Russia expects to post a budget surplus this year for the first time since 2011. According to a Ministry of Finance report, Russia's oil and gas revenues are expected to jump fivefold compared to what was projected in the 2018 budget; all because of rising oil prices.
Oil and gas exports account for around 40 percent of Russia’s federal budget revenues.
Russia’s revenues from oil and gas sales are now expected at US$44.4 billion (2.74 trillion Russian rubles) for 2018, up from US$8.5 billion (527.6 billion rubles), according to a budget amendment issued by the Ministry of Finance.

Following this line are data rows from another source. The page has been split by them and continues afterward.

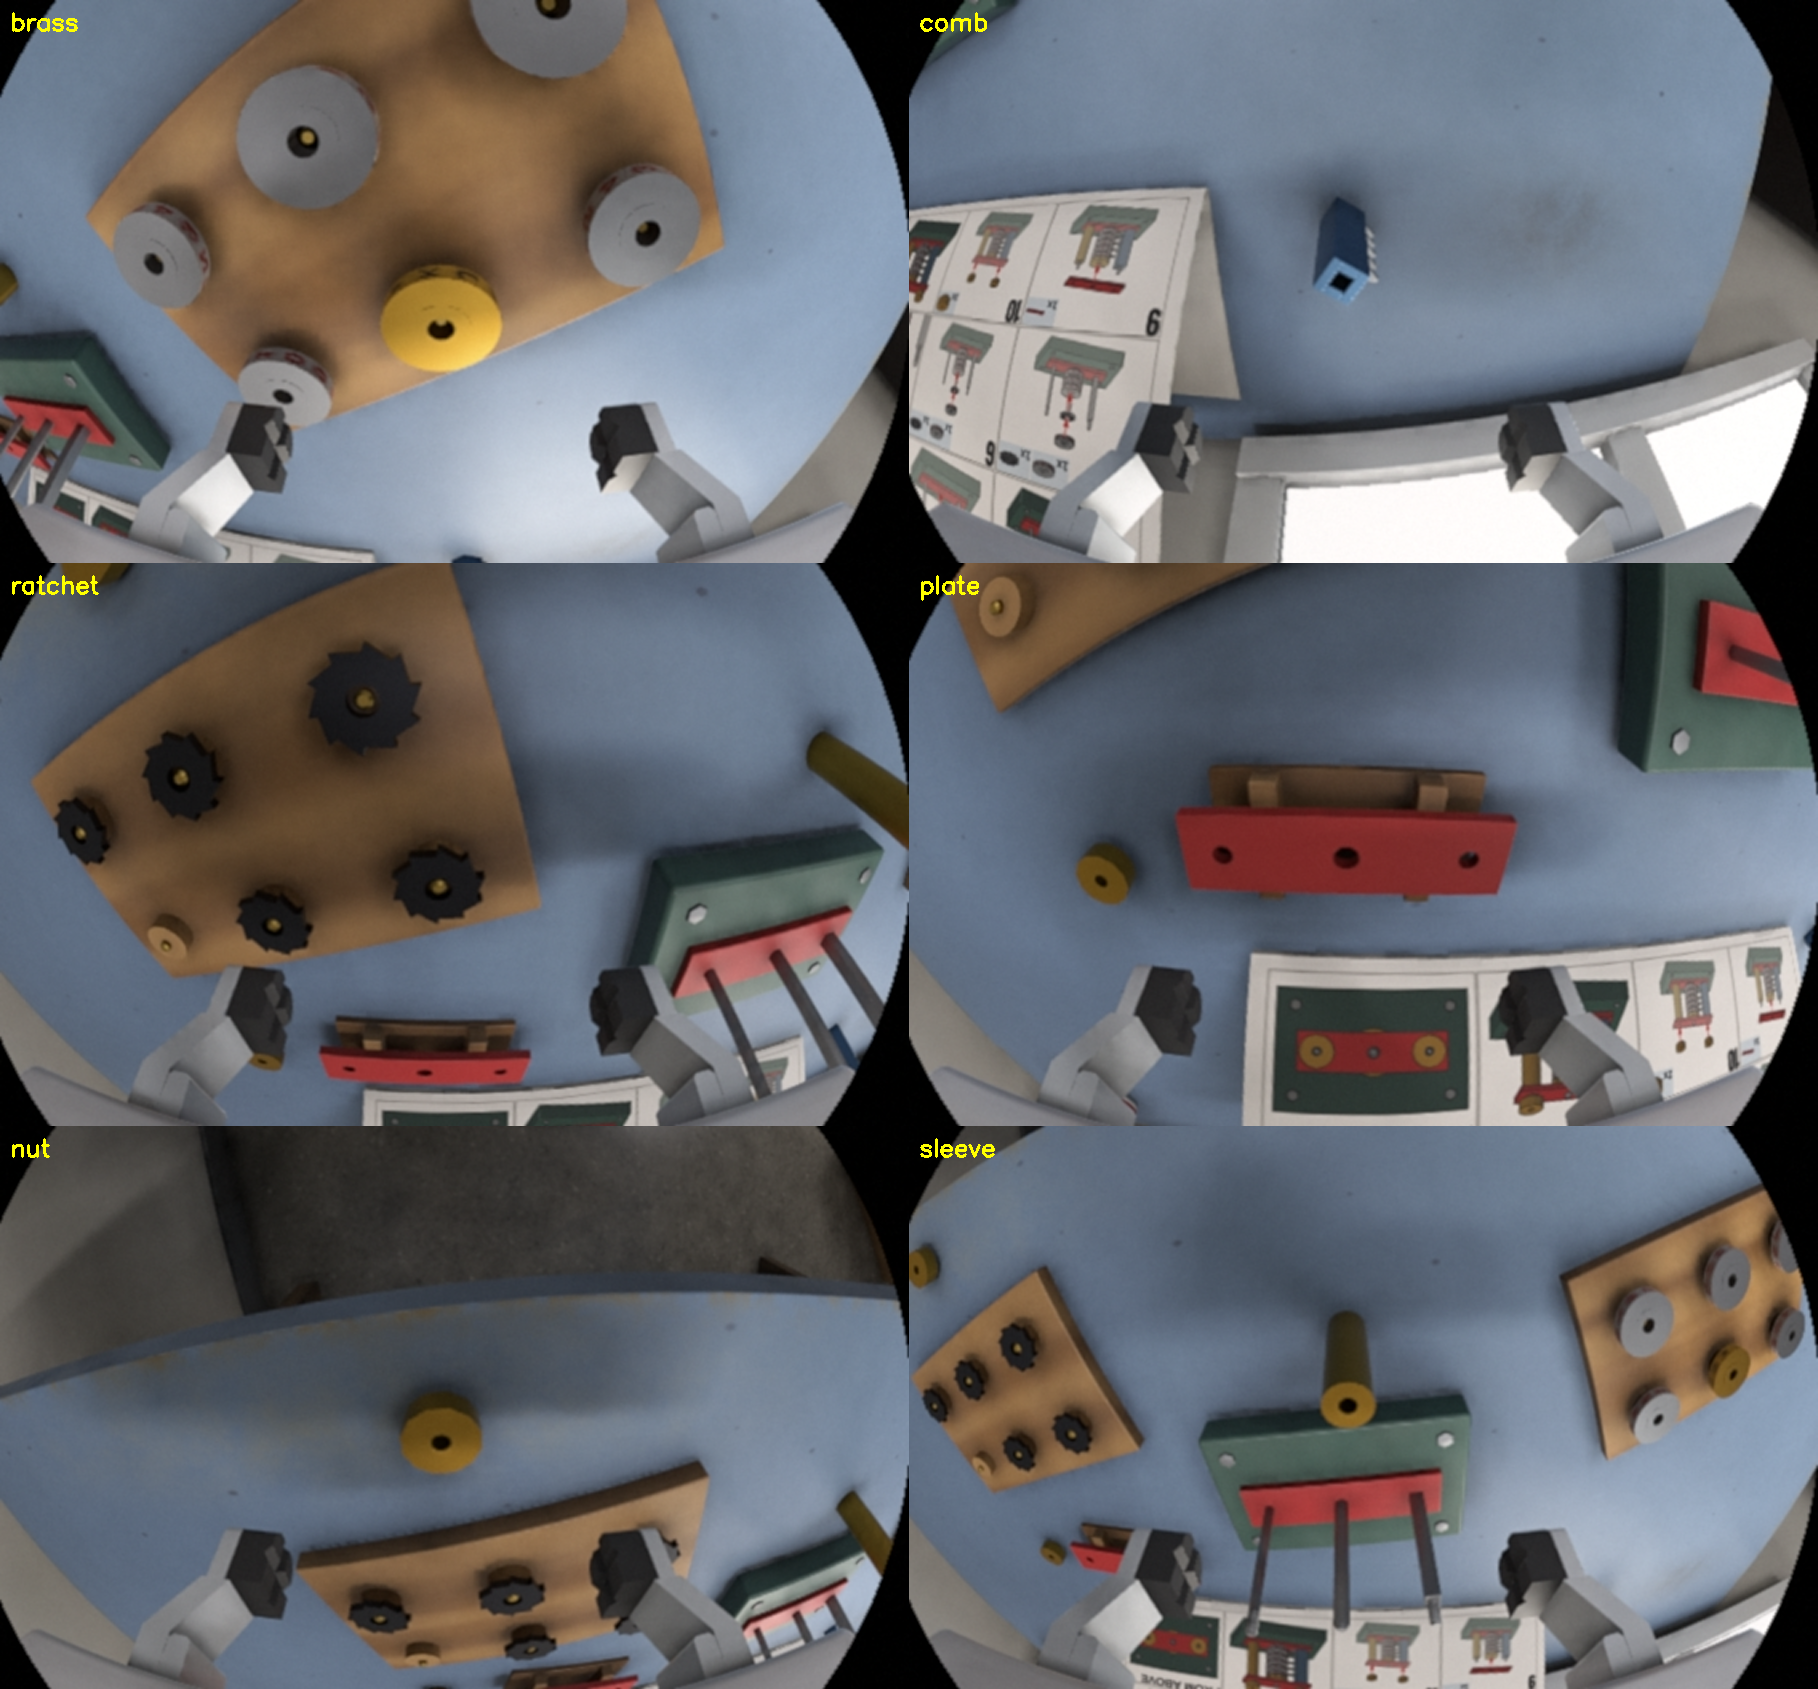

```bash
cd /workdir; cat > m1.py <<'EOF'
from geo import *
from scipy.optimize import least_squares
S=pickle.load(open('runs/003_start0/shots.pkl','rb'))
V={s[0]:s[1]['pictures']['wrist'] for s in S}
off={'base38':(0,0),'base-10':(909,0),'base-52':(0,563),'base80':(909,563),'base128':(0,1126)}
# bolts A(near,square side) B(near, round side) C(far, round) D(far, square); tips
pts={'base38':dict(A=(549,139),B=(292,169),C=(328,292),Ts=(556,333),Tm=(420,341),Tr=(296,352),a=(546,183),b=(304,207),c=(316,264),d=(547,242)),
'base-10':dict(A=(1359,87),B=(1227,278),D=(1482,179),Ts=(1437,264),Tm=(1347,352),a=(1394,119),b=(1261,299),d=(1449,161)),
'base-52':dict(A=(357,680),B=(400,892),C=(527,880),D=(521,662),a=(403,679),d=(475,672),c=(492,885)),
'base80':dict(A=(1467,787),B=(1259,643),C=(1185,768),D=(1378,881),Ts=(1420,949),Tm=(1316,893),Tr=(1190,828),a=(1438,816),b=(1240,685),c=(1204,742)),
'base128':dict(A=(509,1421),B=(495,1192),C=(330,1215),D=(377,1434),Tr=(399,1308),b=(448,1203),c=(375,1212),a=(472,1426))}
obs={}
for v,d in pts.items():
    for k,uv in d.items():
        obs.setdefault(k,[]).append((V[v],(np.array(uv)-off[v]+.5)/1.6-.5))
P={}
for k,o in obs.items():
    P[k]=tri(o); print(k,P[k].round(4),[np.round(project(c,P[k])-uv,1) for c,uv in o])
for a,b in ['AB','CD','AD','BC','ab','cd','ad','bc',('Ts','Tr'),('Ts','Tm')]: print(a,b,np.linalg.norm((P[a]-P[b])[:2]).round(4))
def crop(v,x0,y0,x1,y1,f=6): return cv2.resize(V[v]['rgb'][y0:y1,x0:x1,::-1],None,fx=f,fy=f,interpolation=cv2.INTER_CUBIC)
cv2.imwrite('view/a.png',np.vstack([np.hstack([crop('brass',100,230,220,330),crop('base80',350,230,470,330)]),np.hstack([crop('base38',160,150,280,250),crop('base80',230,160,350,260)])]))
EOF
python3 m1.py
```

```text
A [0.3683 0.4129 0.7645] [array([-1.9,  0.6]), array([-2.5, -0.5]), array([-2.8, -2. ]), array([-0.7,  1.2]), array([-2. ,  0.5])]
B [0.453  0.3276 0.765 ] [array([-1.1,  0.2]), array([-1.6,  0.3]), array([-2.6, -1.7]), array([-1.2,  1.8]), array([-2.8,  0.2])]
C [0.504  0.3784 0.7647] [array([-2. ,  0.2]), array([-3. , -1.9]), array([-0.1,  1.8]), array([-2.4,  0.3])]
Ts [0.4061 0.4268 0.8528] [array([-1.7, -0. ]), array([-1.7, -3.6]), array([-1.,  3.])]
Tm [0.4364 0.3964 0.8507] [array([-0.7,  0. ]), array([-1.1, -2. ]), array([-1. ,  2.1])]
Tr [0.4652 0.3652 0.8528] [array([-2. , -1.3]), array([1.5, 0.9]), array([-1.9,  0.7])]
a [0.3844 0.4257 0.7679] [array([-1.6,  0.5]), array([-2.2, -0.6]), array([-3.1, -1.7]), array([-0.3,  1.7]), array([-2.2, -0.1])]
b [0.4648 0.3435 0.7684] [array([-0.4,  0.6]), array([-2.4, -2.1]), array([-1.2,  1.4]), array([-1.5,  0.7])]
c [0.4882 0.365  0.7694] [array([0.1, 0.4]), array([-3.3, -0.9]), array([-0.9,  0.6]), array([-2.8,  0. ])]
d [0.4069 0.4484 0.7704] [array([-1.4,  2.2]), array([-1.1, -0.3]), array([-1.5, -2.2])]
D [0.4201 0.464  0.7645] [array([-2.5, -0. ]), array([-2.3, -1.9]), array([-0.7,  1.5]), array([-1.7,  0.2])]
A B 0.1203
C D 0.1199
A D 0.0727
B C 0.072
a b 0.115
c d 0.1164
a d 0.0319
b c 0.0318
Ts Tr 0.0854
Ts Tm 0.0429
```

Due to the unexpectedly high oil prices, Russia is currently on track to book a first budget surplus since 2011 , at 0.45 percent of gross domestic product (GDP), compared to previous expectations for a 1.3 percent of GDP deficit. The previous forecasts, however, were based on assumptions that the price of Urals crude blend would average around $40 a barrel. Between January and April, the price of Urals has averaged $66.15.
The additional oil revenues that Russia has earned above the Urals price assumption of $40 a barrel will be allocated to reserves instead of to spending, the TASS news agency reports.
Analysts commenting on the proposed budget amendment suggested that Russia will likely have an even greater suplus by yearend because its expenditures are based on original budget figures.